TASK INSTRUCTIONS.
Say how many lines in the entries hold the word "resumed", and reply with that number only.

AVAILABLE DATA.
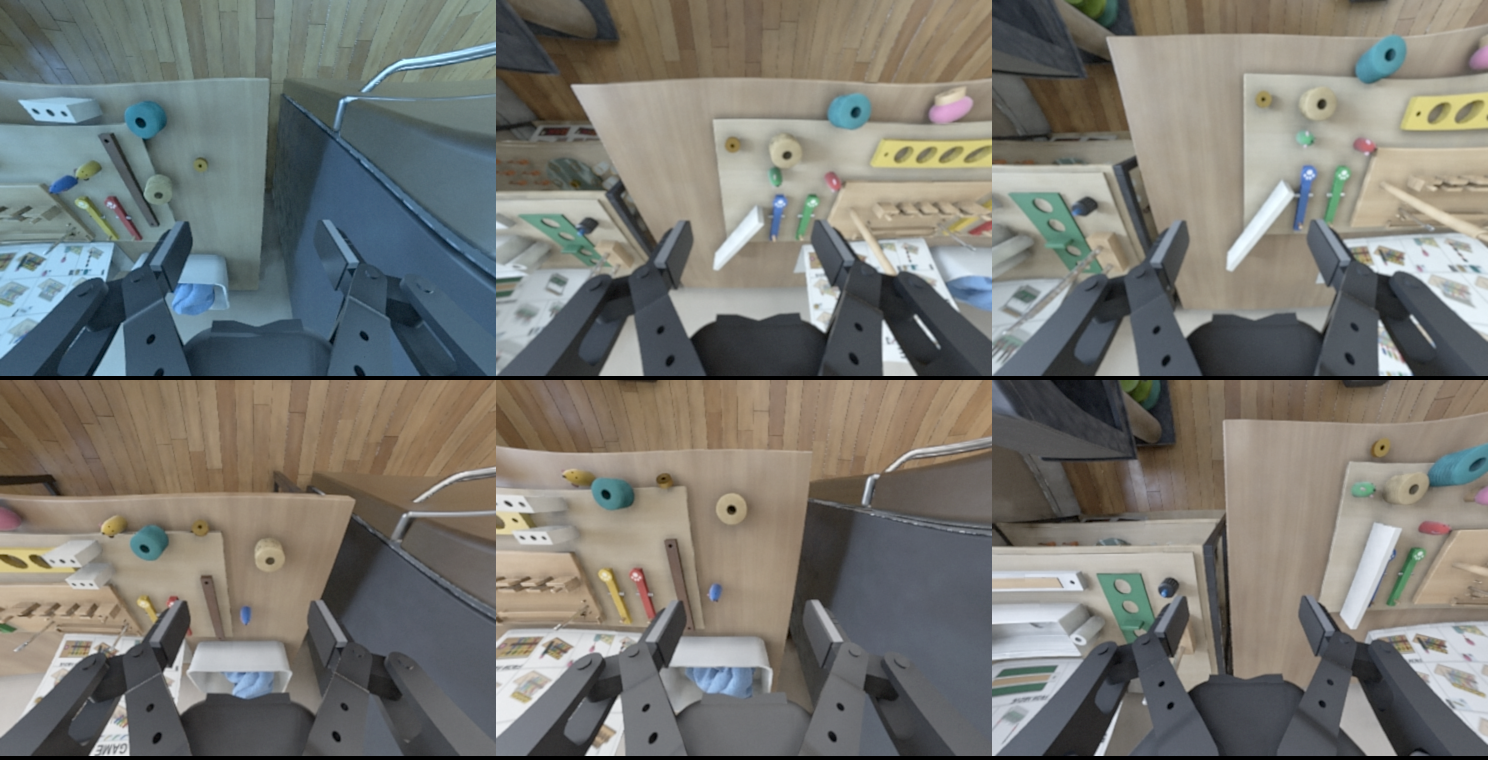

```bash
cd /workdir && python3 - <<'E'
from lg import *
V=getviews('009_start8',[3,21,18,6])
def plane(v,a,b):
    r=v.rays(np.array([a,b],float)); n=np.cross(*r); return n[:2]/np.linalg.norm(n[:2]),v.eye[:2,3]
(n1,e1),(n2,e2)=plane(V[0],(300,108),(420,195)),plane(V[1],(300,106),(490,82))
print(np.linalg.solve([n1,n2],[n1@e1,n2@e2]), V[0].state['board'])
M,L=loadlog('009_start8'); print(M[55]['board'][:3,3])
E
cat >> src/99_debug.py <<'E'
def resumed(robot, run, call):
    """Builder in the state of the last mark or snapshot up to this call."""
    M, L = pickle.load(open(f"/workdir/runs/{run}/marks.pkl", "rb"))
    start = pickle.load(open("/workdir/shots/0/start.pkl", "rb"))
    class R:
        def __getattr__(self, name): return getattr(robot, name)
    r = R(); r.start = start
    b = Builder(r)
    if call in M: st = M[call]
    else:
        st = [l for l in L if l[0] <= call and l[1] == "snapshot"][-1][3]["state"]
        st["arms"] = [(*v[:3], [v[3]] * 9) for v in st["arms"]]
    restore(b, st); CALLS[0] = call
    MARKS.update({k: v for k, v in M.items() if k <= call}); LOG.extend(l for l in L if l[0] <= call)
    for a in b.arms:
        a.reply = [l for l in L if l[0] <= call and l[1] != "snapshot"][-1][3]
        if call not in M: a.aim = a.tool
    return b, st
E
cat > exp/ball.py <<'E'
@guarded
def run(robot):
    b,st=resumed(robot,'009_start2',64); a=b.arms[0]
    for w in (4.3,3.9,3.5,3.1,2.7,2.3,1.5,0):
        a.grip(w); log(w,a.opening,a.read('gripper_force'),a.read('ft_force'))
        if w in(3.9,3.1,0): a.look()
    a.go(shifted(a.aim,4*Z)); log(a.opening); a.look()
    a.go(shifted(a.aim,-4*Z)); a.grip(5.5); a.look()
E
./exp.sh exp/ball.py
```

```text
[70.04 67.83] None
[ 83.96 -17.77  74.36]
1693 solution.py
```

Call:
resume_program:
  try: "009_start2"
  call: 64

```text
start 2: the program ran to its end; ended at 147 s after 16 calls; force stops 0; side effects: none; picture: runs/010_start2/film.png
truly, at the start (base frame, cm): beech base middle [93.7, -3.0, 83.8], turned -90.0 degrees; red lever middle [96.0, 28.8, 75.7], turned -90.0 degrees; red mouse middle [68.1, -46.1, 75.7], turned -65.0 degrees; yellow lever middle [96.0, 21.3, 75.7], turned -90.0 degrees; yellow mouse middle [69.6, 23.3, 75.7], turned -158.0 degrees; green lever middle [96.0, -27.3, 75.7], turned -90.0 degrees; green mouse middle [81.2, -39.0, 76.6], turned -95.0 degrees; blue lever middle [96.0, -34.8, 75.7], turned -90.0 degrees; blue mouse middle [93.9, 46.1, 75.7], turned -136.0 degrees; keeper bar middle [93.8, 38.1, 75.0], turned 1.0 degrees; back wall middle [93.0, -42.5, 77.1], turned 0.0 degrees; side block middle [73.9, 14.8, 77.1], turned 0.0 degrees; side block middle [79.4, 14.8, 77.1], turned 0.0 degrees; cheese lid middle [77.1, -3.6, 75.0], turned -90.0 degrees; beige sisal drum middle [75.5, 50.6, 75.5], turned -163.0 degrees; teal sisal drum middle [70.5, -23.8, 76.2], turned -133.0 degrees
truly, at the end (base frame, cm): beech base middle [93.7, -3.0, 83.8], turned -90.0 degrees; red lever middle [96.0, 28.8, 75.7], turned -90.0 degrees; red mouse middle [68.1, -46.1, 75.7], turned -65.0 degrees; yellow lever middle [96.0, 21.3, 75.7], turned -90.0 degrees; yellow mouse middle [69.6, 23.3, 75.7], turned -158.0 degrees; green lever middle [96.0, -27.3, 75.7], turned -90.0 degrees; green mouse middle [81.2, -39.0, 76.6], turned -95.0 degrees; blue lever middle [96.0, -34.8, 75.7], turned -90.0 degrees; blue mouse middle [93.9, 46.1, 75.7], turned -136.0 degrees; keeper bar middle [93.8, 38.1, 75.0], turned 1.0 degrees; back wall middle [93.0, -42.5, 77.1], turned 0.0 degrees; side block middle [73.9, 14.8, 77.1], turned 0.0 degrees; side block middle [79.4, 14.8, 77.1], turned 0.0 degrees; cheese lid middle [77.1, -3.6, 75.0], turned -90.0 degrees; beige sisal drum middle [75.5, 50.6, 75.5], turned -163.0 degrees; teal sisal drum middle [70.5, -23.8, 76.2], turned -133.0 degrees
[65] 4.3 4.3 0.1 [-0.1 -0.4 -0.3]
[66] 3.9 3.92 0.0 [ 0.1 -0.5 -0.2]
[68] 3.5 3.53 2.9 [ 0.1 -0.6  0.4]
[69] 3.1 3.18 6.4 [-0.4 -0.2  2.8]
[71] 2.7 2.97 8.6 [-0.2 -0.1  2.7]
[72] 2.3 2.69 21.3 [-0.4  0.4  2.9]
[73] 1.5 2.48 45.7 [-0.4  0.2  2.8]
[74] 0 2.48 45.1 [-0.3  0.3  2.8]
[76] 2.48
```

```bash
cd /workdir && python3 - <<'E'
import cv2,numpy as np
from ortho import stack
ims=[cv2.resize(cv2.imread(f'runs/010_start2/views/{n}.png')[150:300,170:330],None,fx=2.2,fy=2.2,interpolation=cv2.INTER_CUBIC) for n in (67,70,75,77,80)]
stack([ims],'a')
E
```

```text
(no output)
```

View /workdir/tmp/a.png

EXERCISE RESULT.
2